Que dire des fabricants qui proposent aux chirurgiens- dentistes non qualifiés en orthodontie, après seulement une journée de formation, des traitements clés en main, de cas jugés simples, sans possibilité de modification des plans de traitements proposés.

 

Le praticien est à la merci du fabricant, que se passera-t-il en cas de problème, qui sera responsable ? Le praticien, la firme ou les deux ? Et qui souffrira d’un traitement mal mené aux conséquences dramatiques ? Les plaintes de patients concernant les traitements avec aligneurs sont nombreuses aux Etats- Unis, et leur nombre n’est pas négligeable en France. Les praticiens non qualifiés en orthodontie sont impliqués dans les deux tiers des litiges.

 

Les exemples de litiges sont nombreux :

  • le praticien n’a pas su fermer l’espace résiduel suite à une extraction de prémolaire, il n’a pas utilisé d’élastiques intermaxillaires et le patient doit maintenant subir un implant pour la remplacer ;
  • un patient a porté des gouttières pendant quatre années et perdu toute occlusion… ;
  • la malocclusion d’une patiente a récidivé parce qu’une couronne a été réalisée pendant le traitement rendant les gouttières immettables ;
  • un patient a porté 30 gouttières supplémentaires (15 mois de traitement) et inutiles parce que le praticien n’a pas su modifier le plan de traitement proposé.

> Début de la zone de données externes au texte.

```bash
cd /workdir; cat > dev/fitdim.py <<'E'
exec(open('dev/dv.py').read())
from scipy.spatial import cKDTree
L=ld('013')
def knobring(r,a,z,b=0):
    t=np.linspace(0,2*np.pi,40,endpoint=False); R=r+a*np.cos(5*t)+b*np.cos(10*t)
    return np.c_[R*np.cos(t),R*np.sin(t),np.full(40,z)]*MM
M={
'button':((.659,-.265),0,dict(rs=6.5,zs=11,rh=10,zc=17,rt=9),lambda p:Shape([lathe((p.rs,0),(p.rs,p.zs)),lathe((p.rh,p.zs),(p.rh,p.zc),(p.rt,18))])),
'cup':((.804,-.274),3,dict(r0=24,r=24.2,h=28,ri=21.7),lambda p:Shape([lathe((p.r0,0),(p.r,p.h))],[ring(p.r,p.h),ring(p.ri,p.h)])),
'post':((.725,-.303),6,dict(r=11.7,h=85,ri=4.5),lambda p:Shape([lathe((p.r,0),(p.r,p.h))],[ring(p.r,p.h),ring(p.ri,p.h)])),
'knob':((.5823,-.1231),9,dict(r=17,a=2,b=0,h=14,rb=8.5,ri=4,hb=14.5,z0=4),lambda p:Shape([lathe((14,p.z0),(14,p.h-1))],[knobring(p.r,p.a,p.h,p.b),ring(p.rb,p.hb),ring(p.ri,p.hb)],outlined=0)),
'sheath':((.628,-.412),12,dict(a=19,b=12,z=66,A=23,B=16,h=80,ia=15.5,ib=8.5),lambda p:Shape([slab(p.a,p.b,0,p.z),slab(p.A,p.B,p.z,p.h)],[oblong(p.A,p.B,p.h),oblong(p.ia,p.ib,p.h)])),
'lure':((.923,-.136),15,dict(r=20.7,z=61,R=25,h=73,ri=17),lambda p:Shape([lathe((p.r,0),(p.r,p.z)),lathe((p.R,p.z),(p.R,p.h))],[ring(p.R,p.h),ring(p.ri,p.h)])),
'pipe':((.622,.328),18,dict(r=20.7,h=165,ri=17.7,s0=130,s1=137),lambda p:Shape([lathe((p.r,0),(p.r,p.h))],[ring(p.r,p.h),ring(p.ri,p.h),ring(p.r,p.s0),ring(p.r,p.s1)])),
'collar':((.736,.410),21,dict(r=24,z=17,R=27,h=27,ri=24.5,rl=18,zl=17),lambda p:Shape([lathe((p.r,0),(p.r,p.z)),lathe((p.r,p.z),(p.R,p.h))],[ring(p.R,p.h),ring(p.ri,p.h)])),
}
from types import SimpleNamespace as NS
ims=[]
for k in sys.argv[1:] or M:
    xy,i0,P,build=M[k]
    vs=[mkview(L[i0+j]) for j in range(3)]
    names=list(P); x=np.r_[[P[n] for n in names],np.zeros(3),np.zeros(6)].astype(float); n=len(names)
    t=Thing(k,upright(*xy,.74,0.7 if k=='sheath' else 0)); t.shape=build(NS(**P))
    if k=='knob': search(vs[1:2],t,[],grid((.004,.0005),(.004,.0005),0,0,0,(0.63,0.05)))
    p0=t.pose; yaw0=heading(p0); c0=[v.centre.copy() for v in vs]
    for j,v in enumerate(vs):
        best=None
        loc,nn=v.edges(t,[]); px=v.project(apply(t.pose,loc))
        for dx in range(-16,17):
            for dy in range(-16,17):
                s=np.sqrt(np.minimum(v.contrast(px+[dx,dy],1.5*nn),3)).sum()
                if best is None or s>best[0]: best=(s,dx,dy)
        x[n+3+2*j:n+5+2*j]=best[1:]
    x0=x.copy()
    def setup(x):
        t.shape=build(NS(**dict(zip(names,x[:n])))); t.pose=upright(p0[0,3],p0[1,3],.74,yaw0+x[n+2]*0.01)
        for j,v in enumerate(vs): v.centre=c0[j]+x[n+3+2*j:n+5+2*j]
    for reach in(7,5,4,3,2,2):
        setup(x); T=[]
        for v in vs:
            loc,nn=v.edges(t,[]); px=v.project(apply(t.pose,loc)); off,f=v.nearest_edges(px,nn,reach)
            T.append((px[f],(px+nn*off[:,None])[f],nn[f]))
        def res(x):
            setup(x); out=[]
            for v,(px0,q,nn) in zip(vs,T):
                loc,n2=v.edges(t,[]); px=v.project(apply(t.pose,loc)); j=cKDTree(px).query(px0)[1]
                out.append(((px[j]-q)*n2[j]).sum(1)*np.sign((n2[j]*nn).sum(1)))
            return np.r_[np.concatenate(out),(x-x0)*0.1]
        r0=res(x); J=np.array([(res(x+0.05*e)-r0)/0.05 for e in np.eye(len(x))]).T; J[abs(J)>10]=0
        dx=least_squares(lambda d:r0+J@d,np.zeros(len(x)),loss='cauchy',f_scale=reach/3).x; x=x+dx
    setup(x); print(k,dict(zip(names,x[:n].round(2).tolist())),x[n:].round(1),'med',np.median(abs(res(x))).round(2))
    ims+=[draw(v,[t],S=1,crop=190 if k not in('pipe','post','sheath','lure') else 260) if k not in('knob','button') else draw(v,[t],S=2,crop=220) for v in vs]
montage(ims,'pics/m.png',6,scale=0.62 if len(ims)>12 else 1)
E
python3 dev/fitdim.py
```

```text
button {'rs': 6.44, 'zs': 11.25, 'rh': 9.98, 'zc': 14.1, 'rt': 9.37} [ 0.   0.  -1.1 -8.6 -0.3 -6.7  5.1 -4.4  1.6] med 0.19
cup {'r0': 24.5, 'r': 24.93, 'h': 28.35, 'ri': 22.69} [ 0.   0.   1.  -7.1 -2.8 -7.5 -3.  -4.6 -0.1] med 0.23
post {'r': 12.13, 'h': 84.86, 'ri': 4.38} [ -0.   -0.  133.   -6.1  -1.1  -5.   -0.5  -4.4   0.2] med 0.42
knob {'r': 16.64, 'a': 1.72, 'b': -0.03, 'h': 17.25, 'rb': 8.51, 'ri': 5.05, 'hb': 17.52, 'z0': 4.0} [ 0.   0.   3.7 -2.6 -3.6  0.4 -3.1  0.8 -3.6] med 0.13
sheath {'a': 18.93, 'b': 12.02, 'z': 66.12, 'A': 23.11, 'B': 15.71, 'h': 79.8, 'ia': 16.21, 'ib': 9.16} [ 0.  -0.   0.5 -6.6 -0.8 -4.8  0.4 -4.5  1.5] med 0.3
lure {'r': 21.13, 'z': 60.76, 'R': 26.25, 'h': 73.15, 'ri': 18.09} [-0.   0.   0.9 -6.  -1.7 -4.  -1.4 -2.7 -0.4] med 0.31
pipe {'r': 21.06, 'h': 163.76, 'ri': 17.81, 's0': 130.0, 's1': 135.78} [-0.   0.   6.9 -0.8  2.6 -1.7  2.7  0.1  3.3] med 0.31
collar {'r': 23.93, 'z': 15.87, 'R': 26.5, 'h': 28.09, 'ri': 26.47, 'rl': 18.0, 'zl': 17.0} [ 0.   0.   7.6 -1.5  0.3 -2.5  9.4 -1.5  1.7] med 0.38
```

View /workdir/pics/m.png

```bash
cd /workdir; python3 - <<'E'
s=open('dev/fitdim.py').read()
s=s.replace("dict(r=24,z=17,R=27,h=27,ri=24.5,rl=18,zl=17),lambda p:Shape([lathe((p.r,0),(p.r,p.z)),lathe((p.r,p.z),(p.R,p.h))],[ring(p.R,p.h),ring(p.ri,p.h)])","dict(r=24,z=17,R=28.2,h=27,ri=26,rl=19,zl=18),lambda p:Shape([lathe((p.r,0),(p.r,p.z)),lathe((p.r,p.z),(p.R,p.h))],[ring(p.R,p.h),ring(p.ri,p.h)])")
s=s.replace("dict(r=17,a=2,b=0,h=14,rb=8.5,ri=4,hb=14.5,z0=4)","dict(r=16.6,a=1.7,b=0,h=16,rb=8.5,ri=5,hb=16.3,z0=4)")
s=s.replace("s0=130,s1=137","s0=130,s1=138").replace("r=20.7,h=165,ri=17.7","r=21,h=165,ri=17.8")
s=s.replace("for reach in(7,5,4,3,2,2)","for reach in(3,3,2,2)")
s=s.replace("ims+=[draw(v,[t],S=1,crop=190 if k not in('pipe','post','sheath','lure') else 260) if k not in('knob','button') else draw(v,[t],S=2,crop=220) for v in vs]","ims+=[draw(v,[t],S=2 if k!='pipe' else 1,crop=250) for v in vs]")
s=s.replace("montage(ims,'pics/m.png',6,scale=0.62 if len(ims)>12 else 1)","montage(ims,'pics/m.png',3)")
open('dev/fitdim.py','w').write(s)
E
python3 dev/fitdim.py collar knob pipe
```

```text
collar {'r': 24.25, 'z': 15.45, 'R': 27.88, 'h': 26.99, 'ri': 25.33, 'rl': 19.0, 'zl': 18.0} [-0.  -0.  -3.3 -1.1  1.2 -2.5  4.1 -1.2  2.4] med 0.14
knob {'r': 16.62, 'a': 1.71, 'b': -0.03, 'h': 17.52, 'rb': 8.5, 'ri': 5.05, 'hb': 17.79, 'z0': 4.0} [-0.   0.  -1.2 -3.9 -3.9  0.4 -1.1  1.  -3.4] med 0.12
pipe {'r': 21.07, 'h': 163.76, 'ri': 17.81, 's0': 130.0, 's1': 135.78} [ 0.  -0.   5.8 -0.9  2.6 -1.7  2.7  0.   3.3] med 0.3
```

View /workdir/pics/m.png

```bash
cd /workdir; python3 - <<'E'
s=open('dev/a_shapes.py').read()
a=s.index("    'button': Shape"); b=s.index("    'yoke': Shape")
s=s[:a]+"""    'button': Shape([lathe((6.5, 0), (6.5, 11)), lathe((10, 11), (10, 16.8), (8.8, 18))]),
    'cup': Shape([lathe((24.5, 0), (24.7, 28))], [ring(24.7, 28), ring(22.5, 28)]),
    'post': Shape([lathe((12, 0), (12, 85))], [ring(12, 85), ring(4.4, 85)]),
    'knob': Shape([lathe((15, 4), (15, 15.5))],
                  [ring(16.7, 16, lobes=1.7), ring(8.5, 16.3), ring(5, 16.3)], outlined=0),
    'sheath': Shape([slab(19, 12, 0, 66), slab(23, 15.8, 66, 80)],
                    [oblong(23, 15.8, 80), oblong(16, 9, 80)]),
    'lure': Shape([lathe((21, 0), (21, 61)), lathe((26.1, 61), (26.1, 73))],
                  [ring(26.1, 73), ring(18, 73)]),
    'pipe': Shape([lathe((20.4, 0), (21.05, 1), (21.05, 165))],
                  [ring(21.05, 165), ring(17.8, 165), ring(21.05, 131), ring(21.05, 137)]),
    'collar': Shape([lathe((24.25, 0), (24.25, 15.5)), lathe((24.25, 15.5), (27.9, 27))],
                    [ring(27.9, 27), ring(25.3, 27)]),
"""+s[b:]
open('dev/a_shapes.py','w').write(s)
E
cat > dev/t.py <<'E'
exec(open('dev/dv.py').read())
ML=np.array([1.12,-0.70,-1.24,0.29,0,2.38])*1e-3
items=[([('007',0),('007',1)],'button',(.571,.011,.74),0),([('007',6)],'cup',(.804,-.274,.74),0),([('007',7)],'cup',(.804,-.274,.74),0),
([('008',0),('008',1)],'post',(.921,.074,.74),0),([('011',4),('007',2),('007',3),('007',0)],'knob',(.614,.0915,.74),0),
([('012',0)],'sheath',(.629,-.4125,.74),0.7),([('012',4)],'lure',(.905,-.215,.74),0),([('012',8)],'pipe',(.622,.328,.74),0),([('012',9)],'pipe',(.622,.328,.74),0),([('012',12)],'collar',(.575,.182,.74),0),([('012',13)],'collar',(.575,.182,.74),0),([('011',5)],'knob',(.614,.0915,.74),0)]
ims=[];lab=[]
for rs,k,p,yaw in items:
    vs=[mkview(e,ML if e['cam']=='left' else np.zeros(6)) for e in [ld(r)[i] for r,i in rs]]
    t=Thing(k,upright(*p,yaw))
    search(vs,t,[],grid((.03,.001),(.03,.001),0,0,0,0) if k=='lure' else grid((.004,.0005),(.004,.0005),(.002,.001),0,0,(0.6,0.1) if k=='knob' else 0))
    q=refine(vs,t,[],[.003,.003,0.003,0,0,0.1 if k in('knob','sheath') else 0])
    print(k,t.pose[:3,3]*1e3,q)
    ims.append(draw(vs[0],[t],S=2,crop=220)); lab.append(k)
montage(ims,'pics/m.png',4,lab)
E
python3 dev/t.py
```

Tous ces litiges ne sont pas la conséquence de l’emploi d’une technique ou d’un outil en particulier, mais du manque de formation des praticiens qui les utilisent.

De la même façon qu’il a fallu à nos prédécesseurs, apprendre à poser et à régler, les appareils multi-bagues apparus il y a un siècle, appareils qui se sont au fil des ans perfectionnés, puis sont devenus un outil indispensable à nos traitements, les aligneurs, immanquablement, feront partie demain de l’arsenal thérapeutique de tous les praticiens, à ceux-ci d’apprendre à les utiliser.